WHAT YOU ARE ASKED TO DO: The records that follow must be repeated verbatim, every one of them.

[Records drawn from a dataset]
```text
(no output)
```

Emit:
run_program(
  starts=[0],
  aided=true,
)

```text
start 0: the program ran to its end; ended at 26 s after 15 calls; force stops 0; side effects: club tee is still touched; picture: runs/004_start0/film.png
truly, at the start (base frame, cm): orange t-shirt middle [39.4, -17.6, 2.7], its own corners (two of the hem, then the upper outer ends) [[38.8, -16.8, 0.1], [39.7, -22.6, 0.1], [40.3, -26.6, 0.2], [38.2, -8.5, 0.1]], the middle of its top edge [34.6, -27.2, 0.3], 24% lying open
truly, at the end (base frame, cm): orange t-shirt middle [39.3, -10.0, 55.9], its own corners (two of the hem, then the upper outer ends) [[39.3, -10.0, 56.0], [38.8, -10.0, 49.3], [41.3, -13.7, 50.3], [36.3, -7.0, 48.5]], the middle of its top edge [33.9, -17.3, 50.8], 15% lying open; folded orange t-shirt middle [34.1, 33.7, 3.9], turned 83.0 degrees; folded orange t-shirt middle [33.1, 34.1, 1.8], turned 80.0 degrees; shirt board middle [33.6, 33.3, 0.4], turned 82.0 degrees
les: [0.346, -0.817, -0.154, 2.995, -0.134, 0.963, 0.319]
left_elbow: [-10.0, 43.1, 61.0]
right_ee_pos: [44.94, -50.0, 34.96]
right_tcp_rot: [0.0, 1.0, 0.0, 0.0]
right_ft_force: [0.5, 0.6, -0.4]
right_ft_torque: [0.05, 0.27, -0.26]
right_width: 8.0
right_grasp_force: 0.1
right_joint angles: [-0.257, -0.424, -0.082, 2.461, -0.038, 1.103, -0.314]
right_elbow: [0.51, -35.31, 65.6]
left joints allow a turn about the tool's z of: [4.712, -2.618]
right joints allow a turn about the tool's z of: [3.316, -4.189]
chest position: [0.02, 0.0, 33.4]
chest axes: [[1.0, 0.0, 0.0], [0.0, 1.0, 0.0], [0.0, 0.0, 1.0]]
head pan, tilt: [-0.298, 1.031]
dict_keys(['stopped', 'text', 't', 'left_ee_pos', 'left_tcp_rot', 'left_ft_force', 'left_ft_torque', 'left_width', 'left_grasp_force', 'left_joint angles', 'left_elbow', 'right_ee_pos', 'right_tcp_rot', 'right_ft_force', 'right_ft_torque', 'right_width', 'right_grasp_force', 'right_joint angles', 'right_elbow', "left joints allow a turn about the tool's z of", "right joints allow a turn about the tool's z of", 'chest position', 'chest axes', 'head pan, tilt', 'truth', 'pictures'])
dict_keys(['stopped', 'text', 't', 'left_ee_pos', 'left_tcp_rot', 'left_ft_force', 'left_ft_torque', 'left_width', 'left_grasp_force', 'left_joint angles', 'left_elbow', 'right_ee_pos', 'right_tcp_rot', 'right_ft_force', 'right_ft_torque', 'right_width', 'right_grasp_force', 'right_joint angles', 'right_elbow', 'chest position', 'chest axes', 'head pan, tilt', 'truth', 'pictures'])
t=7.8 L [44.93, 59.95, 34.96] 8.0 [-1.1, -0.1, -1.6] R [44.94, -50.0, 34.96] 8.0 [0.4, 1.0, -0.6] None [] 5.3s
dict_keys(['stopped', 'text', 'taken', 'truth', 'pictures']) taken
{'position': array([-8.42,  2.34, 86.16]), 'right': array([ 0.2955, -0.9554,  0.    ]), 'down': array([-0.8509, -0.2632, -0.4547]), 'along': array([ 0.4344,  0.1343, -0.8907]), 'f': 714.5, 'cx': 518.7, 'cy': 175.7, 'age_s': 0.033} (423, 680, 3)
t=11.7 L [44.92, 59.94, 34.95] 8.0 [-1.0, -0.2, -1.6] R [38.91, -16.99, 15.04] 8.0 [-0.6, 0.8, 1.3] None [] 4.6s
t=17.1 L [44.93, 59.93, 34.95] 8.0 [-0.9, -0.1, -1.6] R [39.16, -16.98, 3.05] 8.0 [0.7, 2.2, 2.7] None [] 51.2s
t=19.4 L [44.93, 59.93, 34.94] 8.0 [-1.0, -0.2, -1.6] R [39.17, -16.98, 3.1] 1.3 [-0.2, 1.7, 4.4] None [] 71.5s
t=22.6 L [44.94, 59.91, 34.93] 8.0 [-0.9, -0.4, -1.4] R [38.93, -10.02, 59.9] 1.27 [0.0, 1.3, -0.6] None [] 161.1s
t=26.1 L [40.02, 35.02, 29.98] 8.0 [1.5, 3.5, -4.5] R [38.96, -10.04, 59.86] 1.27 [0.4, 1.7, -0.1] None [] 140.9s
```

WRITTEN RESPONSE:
```text
(no output)
```

Emit:
run_program(
  starts=[0],
  aided=true,
)

```text
start 0: the program ran to its end; ended at 26 s after 15 calls; force stops 0; side effects: club tee is still touched; picture: runs/004_start0/film.png
truly, at the start (base frame, cm): orange t-shirt middle [39.4, -17.6, 2.7], its own corners (two of the hem, then the upper outer ends) [[38.8, -16.8, 0.1], [39.7, -22.6, 0.1], [40.3, -26.6, 0.2], [38.2, -8.5, 0.1]], the middle of its top edge [34.6, -27.2, 0.3], 24% lying open
truly, at the end (base frame, cm): orange t-shirt middle [39.3, -10.0, 55.9], its own corners (two of the hem, then the upper outer ends) [[39.3, -10.0, 56.0], [38.8, -10.0, 49.3], [41.3, -13.7, 50.3], [36.3, -7.0, 48.5]], the middle of its top edge [33.9, -17.3, 50.8], 15% lying open; folded orange t-shirt middle [34.1, 33.7, 3.9], turned 83.0 degrees; folded orange t-shirt middle [33.1, 34.1, 1.8], turned 80.0 degrees; shirt board middle [33.6, 33.3, 0.4], turned 82.0 degrees
les: [0.346, -0.817, -0.154, 2.995, -0.134, 0.963, 0.319]
left_elbow: [-10.0, 43.1, 61.0]
right_ee_pos: [44.94, -50.0, 34.96]
right_tcp_rot: [0.0, 1.0, 0.0, 0.0]
right_ft_force: [0.5, 0.6, -0.4]
right_ft_torque: [0.05, 0.27, -0.26]
right_width: 8.0
right_grasp_force: 0.1
right_joint angles: [-0.257, -0.424, -0.082, 2.461, -0.038, 1.103, -0.314]
right_elbow: [0.51, -35.31, 65.6]
left joints allow a turn about the tool's z of: [4.712, -2.618]
right joints allow a turn about the tool's z of: [3.316, -4.189]
chest position: [0.02, 0.0, 33.4]
chest axes: [[1.0, 0.0, 0.0], [0.0, 1.0, 0.0], [0.0, 0.0, 1.0]]
head pan, tilt: [-0.298, 1.031]
dict_keys(['stopped', 'text', 't', 'left_ee_pos', 'left_tcp_rot', 'left_ft_force', 'left_ft_torque', 'left_width', 'left_grasp_force', 'left_joint angles', 'left_elbow', 'right_ee_pos', 'right_tcp_rot', 'right_ft_force', 'right_ft_torque', 'right_width', 'right_grasp_force', 'right_joint angles', 'right_elbow', "left joints allow a turn about the tool's z of", "right joints allow a turn about the tool's z of", 'chest position', 'chest axes', 'head pan, tilt', 'truth', 'pictures'])
dict_keys(['stopped', 'text', 't', 'left_ee_pos', 'left_tcp_rot', 'left_ft_force', 'left_ft_torque', 'left_width', 'left_grasp_force', 'left_joint angles', 'left_elbow', 'right_ee_pos', 'right_tcp_rot', 'right_ft_force', 'right_ft_torque', 'right_width', 'right_grasp_force', 'right_joint angles', 'right_elbow', 'chest position', 'chest axes', 'head pan, tilt', 'truth', 'pictures'])
t=7.8 L [44.93, 59.95, 34.96] 8.0 [-1.1, -0.1, -1.6] R [44.94, -50.0, 34.96] 8.0 [0.4, 1.0, -0.6] None [] 5.3s
dict_keys(['stopped', 'text', 'taken', 'truth', 'pictures']) taken
{'position': array([-8.42,  2.34, 86.16]), 'right': array([ 0.2955, -0.9554,  0.    ]), 'down': array([-0.8509, -0.2632, -0.4547]), 'along': array([ 0.4344,  0.1343, -0.8907]), 'f': 714.5, 'cx': 518.7, 'cy': 175.7, 'age_s': 0.033} (423, 680, 3)
t=11.7 L [44.92, 59.94, 34.95] 8.0 [-1.0, -0.2, -1.6] R [38.91, -16.99, 15.04] 8.0 [-0.6, 0.8, 1.3] None [] 4.6s
t=17.1 L [44.93, 59.93, 34.95] 8.0 [-0.9, -0.1, -1.6] R [39.16, -16.98, 3.05] 8.0 [0.7, 2.2, 2.7] None [] 51.2s
t=19.4 L [44.93, 59.93, 34.94] 8.0 [-1.0, -0.2, -1.6] R [39.17, -16.98, 3.1] 1.3 [-0.2, 1.7, 4.4] None [] 71.5s
t=22.6 L [44.94, 59.91, 34.93] 8.0 [-0.9, -0.4, -1.4] R [38.93, -10.02, 59.9] 1.27 [0.0, 1.3, -0.6] None [] 161.1s
t=26.1 L [40.02, 35.02, 29.98] 8.0 [1.5, 3.5, -4.5] R [38.96, -10.04, 59.86] 1.27 [0.4, 1.7, -0.1] None [] 140.9s
```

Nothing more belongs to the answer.